If there are multiple schools in the teams table with the same name, each one of those rows will get joined to matching rows in the players table. Returning to the previous example with Michael Campanaro, if there were three rows in the teams table where school_name = 'Wake Forest', the join query above would return three rows with Michael Campanaro.

It’s often the case that one or both tables being joined contain rows that don’t have matches in the other table. The way this is handled depends on whether you’re making an inner join or an outer join.

We’ll start with inner joins, which can be written as either JOIN benn.college_football_teams teams or INNER JOIN benn.college_football_teams teams. Inner joins eliminate rows from both tables that do not satisfy the join condition set forth in the ON statement. In mathematical terms, an inner join is the intersection of the two tables.

SQL Inner Join

Therefore, if a player goes to a school that isn’t in the teams table, that player won’t be included in the result from an inner join. Similarly, if there are schools in the teams table that don’t match to any schools in the players table, those rows won’t be included in the results either.

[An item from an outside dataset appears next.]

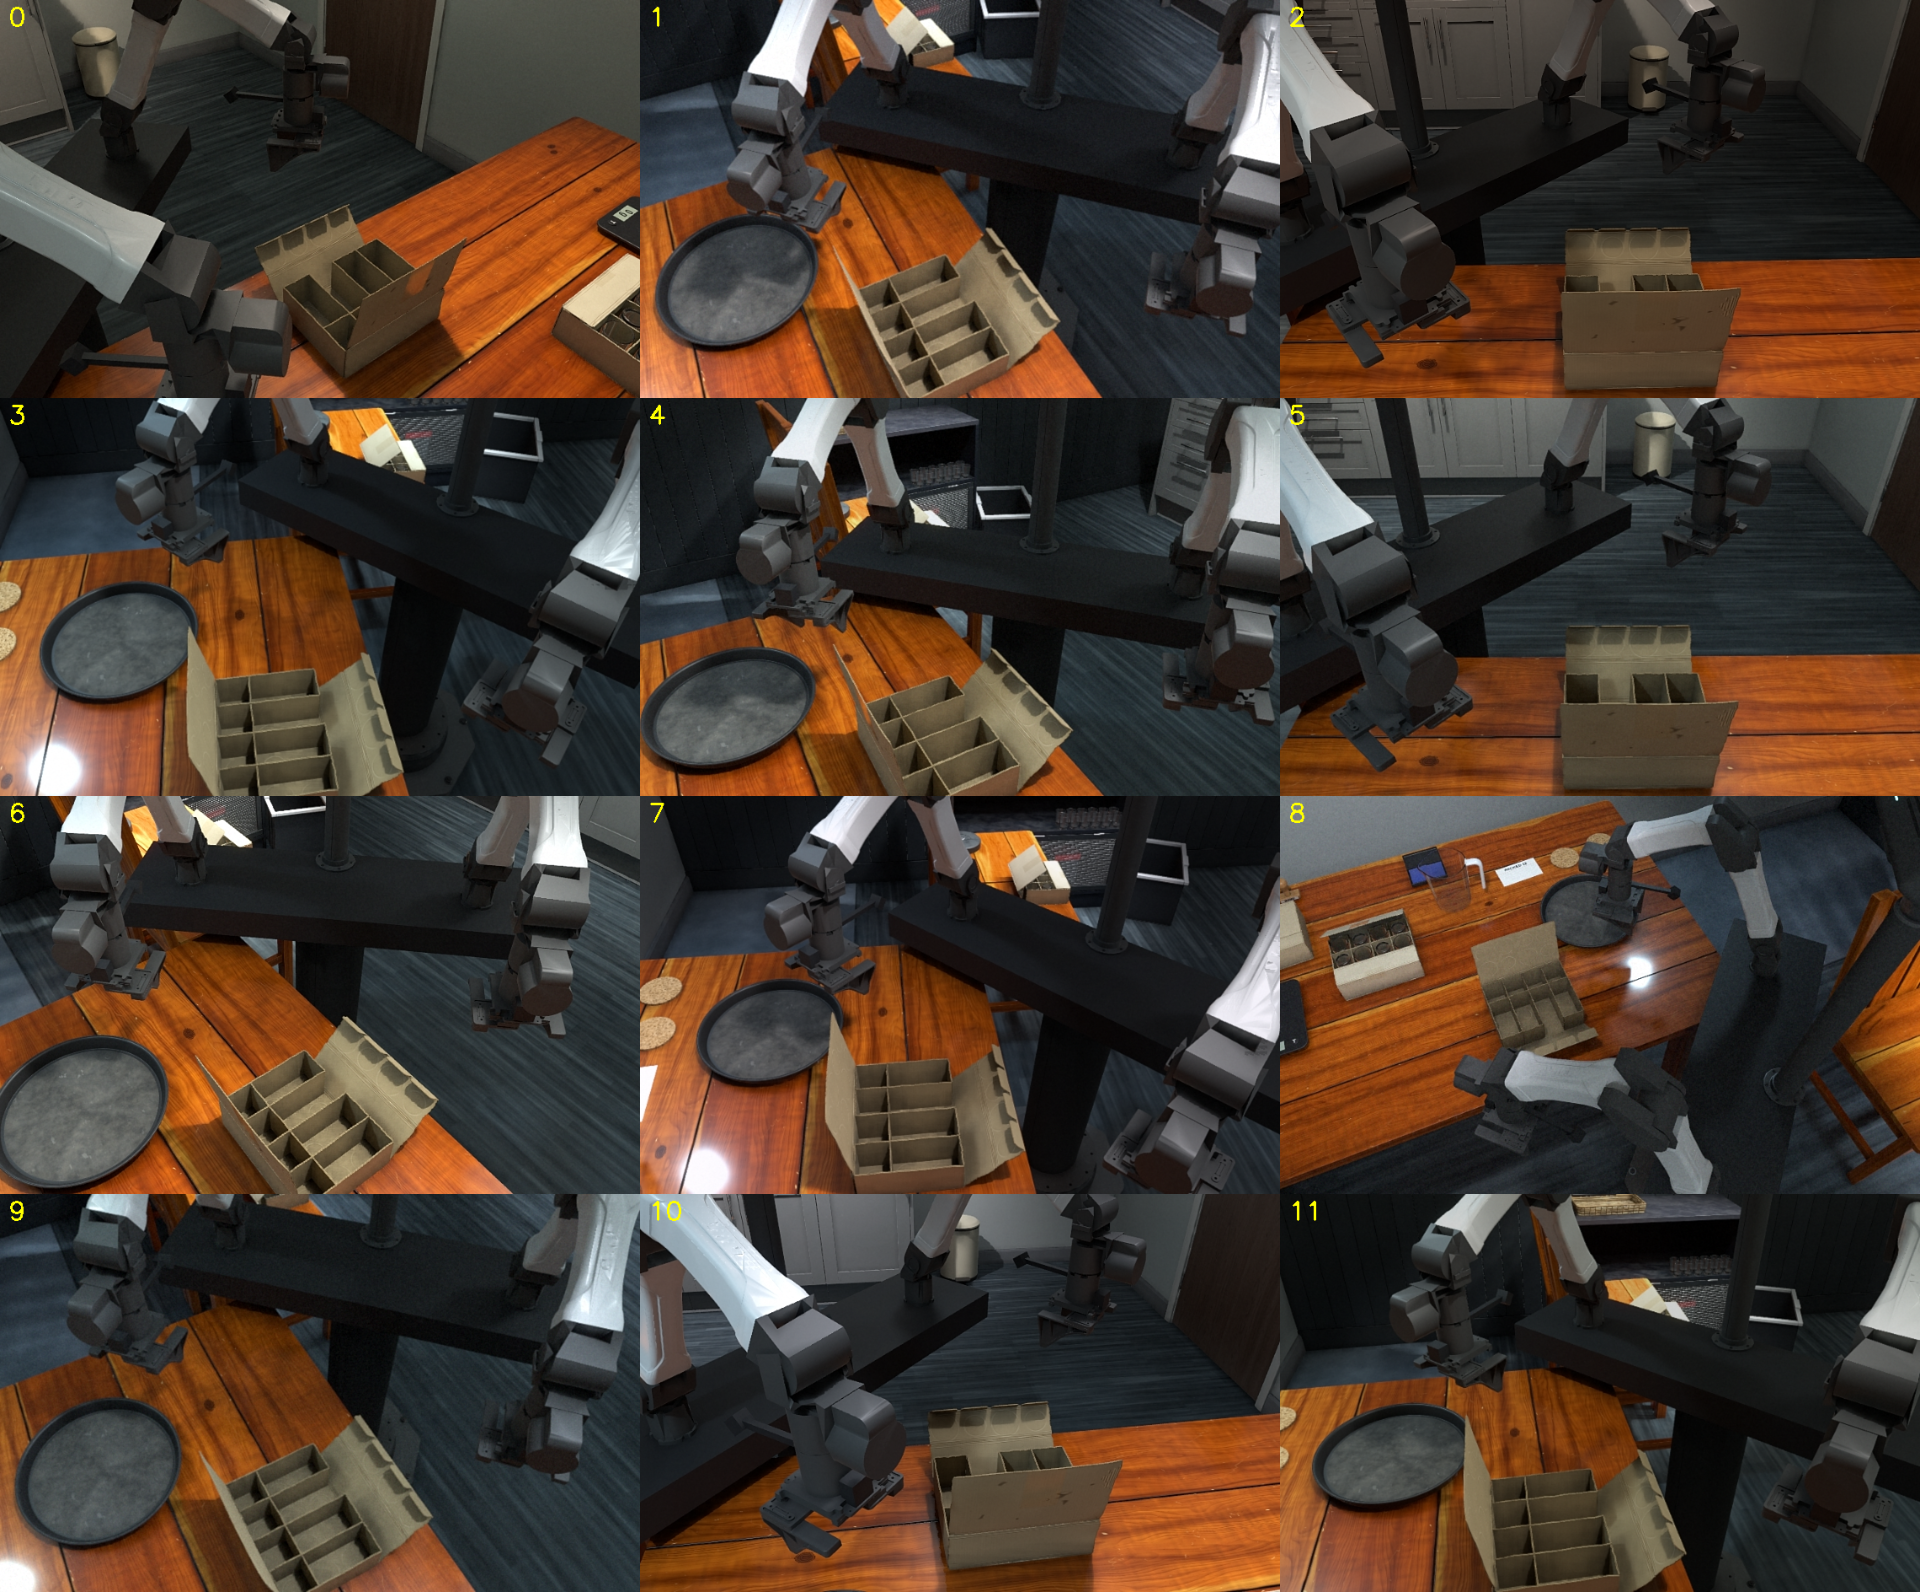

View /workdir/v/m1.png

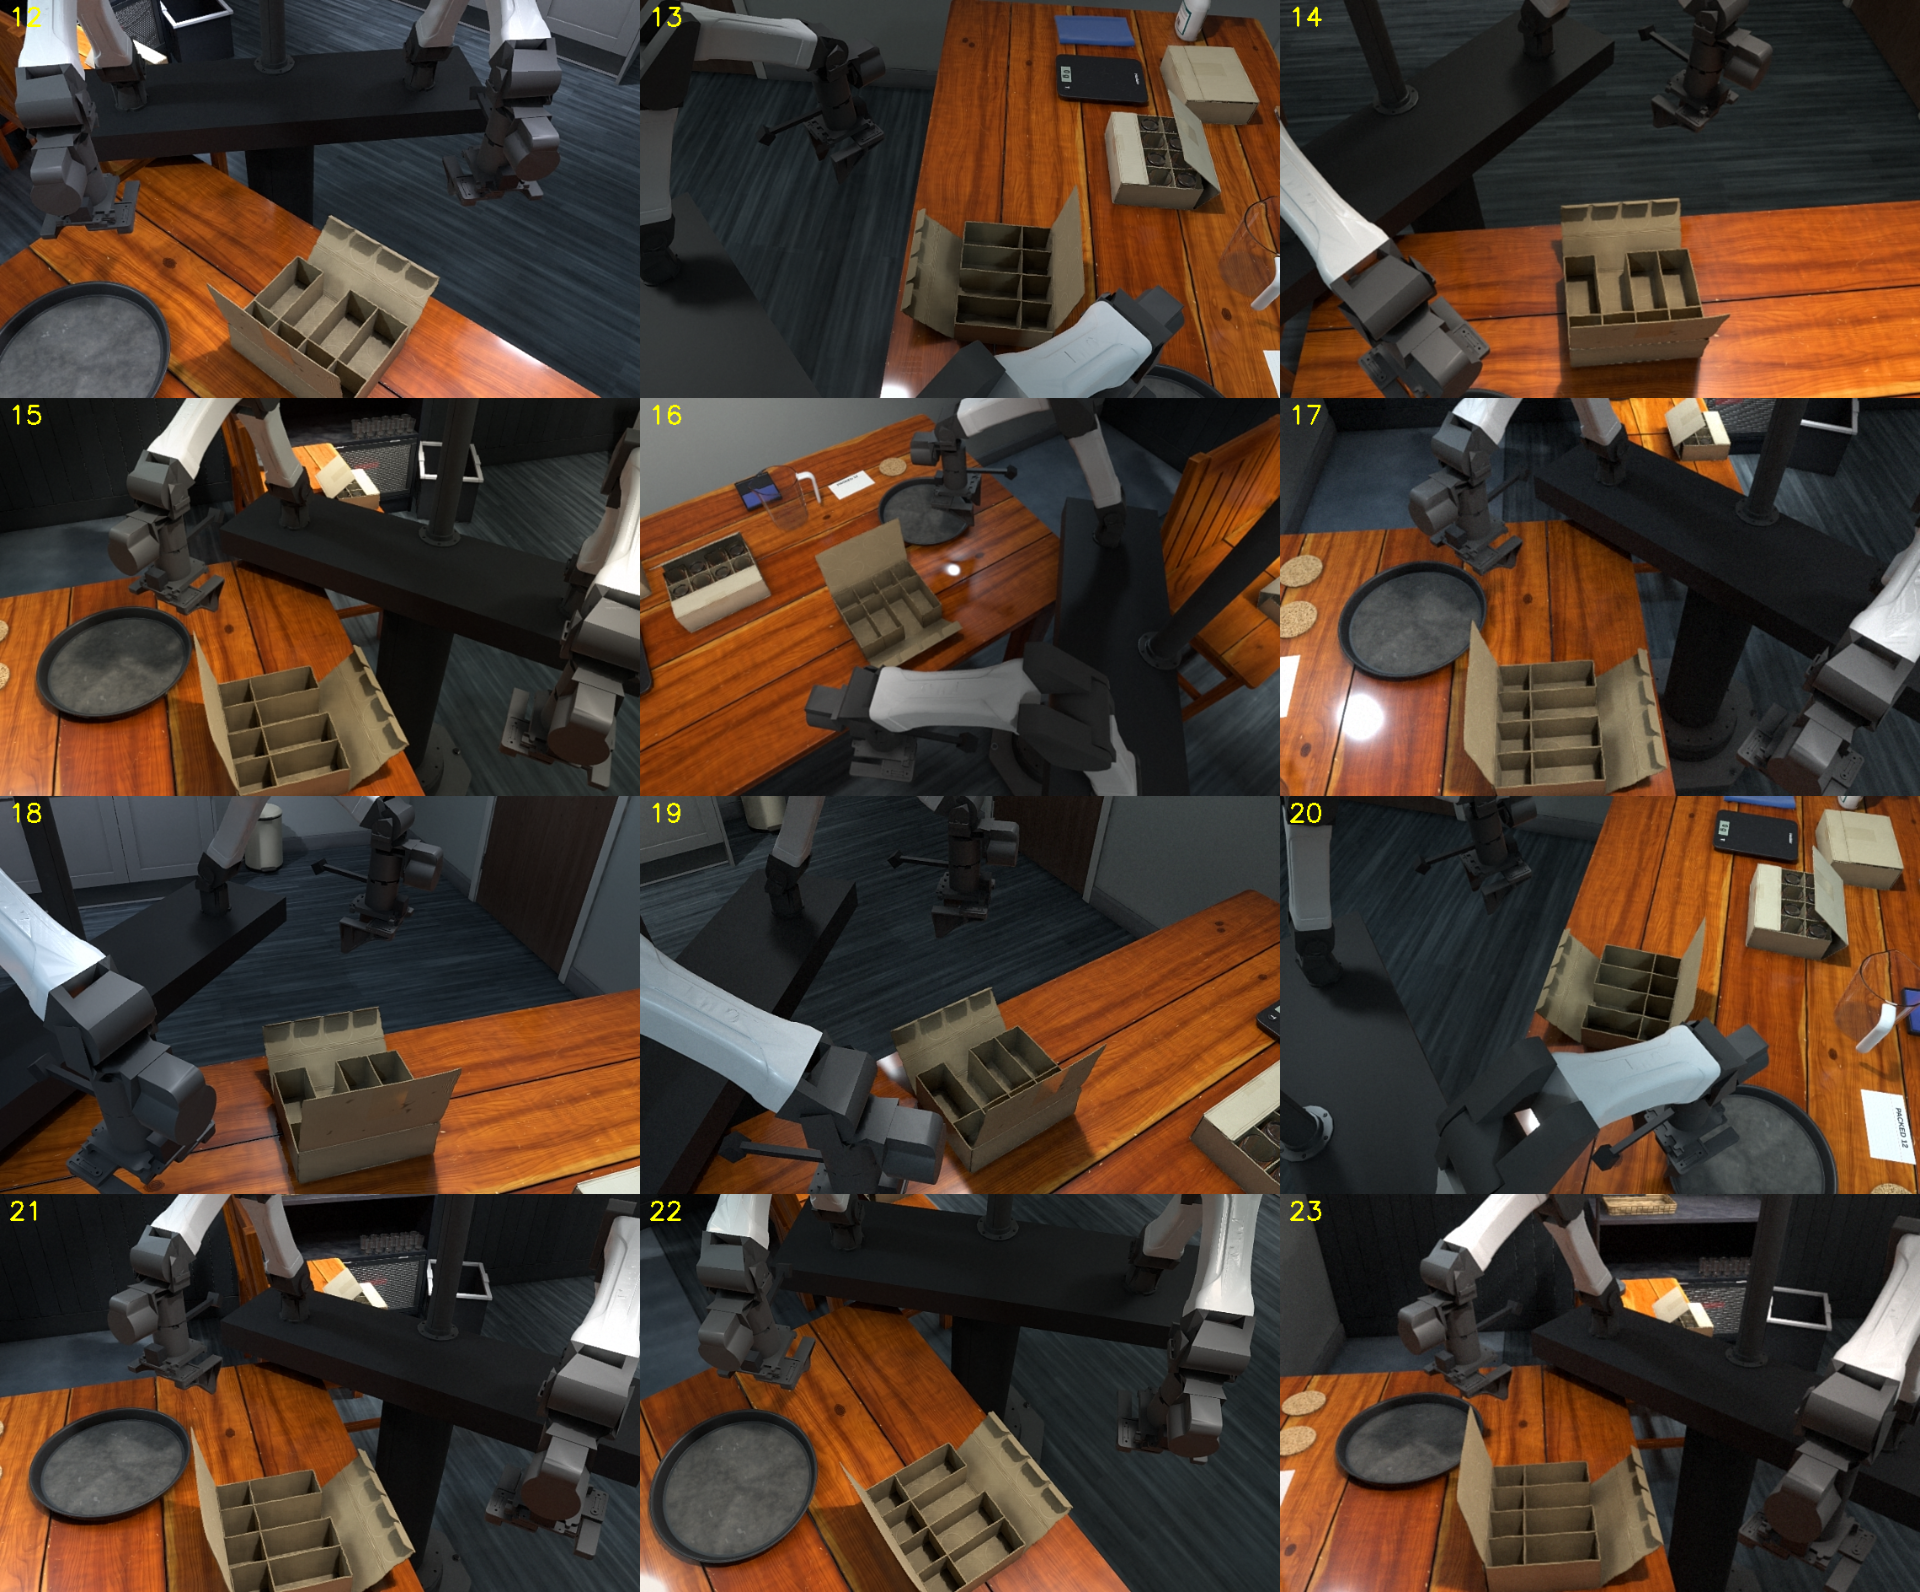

Joining tables with identical column names

When you join two tables, it might be the case that both tables have columns with identical names. In the below example, both tables have columns called school_name:

SELECT players.*,
       teams.*
  FROM benn.college_football_players players
  JOIN benn.college_football_teams teams
    ON teams.school_name = players.school_name

The results can only support one column with a given name—when you include 2 columns of the same name, the results will simply show the exact same result set for both columns even if the two columns should contain different data. You can avoid this by naming the columns individually. It happens that these two columns will actually contain the same data because they are used for the join key, but the following query technically allows these columns to be independent:

SELECT players.school_name AS players_school_name,
       teams.school_name AS teams_school_name
  FROM benn.college_football_players players
  JOIN benn.college_football_teams teams
    ON teams.school_name = players.school_name

Sharpen your SQL skills

Write a query that displays player names, school names and conferences for schools in the "FBS (Division I-A Teams)" division.